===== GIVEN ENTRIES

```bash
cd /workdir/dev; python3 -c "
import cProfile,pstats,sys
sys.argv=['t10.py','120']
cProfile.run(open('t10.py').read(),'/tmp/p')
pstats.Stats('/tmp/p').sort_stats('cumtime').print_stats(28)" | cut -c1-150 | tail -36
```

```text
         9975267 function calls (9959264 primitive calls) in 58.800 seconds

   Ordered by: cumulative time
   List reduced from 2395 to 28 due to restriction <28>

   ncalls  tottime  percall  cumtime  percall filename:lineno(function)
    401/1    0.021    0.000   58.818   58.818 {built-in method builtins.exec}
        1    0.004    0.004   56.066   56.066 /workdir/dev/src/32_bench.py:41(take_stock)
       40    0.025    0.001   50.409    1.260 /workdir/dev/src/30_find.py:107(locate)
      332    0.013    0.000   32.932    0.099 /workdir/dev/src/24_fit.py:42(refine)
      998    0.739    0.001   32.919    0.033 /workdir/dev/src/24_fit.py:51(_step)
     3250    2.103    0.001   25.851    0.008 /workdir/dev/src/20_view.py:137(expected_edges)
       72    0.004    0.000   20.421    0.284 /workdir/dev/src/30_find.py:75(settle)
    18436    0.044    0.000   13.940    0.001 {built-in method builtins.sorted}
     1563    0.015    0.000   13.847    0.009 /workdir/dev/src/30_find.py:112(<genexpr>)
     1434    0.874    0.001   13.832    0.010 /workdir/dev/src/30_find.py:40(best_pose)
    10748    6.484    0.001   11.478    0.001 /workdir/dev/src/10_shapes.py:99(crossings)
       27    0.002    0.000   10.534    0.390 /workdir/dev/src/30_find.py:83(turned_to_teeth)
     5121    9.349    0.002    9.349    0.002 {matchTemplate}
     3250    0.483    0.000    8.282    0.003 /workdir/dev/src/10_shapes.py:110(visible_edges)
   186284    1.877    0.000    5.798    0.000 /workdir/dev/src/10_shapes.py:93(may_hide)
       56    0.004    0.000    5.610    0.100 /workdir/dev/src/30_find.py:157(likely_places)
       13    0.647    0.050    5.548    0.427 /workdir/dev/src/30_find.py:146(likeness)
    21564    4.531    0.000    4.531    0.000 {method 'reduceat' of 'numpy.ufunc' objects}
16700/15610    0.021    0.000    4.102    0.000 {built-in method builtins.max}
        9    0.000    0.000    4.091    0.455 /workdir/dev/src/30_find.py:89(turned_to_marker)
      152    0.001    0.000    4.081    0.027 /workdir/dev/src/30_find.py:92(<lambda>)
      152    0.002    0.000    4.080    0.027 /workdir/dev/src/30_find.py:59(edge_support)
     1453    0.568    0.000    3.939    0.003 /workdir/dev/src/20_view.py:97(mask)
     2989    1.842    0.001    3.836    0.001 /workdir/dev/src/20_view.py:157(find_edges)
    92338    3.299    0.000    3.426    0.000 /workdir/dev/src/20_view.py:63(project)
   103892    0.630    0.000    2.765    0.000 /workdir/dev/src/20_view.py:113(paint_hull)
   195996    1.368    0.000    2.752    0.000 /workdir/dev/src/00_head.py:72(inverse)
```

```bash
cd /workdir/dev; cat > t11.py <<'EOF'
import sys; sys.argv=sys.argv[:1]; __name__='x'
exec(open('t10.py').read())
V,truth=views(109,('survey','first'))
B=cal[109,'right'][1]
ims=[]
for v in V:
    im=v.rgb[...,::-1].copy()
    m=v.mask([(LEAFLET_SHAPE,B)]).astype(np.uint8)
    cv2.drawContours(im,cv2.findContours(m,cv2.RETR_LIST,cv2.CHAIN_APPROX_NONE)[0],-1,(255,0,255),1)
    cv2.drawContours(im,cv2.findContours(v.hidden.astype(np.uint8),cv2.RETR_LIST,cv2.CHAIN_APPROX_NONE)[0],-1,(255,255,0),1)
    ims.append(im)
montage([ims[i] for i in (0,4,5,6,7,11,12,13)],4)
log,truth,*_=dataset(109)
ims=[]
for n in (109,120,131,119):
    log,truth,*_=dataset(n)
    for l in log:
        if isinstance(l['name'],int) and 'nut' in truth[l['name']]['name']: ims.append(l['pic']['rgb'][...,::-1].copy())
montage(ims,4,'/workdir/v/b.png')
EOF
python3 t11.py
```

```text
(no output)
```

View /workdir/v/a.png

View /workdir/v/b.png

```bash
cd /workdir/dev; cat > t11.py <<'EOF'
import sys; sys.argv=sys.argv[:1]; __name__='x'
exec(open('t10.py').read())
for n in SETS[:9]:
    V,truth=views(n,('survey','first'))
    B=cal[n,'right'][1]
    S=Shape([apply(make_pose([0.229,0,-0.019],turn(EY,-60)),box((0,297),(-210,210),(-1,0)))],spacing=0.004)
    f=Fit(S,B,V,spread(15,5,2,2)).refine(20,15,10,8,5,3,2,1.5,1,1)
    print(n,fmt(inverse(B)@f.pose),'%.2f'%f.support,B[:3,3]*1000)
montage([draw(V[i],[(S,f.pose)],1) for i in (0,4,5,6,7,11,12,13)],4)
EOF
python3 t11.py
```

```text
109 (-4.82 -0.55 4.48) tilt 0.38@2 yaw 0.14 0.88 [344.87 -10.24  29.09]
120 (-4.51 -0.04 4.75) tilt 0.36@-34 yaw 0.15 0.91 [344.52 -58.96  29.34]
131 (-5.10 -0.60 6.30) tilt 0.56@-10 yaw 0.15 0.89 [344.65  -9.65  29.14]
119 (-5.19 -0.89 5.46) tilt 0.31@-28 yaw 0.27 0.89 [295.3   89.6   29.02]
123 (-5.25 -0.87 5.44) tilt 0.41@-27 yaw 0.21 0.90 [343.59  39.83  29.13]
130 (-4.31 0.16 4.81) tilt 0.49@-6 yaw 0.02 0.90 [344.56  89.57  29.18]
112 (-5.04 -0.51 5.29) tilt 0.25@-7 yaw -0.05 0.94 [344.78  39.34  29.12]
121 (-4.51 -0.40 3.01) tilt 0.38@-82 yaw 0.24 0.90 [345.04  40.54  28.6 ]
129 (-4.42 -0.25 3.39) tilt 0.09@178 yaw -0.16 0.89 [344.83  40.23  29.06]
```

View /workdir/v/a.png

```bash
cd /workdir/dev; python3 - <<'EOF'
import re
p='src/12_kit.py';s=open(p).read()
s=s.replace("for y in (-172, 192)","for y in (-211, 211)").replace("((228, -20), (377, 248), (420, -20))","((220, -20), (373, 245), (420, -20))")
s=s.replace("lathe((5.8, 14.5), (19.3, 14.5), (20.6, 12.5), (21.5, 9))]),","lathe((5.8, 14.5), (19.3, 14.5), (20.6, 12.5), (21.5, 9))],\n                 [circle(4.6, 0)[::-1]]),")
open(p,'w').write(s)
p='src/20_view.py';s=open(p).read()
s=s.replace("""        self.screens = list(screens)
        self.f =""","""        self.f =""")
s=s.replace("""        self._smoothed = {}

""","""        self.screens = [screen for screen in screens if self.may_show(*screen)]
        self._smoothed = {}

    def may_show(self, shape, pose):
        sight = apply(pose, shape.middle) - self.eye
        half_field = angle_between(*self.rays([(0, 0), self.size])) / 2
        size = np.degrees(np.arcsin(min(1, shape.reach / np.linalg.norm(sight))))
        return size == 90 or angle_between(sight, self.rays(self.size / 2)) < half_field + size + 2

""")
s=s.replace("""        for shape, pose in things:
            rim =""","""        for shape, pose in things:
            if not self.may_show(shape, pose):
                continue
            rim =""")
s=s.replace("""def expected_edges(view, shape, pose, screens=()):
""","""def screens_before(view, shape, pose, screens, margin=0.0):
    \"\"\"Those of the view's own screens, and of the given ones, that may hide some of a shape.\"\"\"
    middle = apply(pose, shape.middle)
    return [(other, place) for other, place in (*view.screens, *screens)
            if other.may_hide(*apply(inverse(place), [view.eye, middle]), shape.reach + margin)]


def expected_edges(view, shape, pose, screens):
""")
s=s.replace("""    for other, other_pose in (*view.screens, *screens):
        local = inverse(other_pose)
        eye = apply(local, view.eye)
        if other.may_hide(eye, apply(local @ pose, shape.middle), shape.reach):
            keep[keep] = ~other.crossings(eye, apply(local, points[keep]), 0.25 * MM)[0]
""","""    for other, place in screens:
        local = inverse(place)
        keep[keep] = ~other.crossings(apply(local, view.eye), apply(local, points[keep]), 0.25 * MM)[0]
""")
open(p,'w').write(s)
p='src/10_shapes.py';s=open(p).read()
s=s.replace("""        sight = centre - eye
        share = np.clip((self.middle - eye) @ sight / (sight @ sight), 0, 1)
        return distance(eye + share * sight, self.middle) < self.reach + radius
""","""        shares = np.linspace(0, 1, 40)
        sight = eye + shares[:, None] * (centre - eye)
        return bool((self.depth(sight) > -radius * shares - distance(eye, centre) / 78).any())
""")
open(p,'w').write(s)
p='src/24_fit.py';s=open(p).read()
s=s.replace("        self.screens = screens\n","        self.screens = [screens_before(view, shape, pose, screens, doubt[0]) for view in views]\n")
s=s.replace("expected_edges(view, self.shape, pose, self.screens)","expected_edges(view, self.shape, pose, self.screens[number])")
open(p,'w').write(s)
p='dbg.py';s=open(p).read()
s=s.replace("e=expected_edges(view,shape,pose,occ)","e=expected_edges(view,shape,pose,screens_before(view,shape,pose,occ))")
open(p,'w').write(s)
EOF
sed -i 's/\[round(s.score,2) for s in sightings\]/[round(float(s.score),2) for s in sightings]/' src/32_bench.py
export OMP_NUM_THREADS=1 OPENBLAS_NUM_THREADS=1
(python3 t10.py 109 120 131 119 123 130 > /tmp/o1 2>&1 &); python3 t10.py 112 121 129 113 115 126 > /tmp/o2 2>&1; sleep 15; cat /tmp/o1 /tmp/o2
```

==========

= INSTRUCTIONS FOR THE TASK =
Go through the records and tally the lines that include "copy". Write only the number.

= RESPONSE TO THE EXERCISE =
2